Thank you for your letter of 9 March, responding to our complaint about an advertisement for Efexor XL. It was certainly helpful to have the legislative background explained, and please would you treat our outstanding complaint (22 January, re: advertising for Cipramil/citalopram) also as a referral under regulation 3A of SI 1999 No 267.

But it wasn't helpful - especially after a wait of three months - simply to be told that the MCA is satisfied that this advertisement complied with the regulations. Your letter murmured about monitoring and "intensive surveillance" but otherwise gave absolutely no indication why the MCA should be satisfied. There are reasons for thinking it should not be. 
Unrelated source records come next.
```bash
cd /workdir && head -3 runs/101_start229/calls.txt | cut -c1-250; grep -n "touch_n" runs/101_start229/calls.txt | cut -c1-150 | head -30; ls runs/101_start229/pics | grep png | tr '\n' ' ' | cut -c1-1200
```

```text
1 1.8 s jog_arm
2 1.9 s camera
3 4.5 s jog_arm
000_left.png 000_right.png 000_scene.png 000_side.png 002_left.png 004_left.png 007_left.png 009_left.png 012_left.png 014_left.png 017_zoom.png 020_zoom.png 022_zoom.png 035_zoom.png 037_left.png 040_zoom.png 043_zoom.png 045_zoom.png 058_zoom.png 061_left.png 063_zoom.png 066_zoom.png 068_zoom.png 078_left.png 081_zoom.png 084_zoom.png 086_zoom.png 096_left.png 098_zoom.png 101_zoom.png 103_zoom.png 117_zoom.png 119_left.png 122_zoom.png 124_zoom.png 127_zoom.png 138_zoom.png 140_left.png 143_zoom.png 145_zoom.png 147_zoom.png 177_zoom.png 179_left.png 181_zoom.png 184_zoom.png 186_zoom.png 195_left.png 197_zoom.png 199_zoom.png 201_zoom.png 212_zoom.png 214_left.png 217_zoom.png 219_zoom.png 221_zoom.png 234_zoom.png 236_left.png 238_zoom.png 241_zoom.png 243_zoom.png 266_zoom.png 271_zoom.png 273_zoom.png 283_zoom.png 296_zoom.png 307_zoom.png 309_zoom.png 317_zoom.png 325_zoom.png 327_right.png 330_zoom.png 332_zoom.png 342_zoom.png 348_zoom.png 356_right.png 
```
1. Re: Regulation 3A (1) "No person shall issue an advertisement relating to a relevant medicinal product unless that advertisement complies with the particulars listed in the summary of product characteristics"

How can this claim "comply" with the particulars in the Summary of Product Characteristics (SPC) for Efexor XL, when there is nothing whatever in that document to indicate in any way the superiority of venlafaxine over fluoxetine or any other antidepressant? Can you point me to any sentence or fragment of the SPC which would help me to understand what the MCA had in mind when it decided that this advertisement "complies"?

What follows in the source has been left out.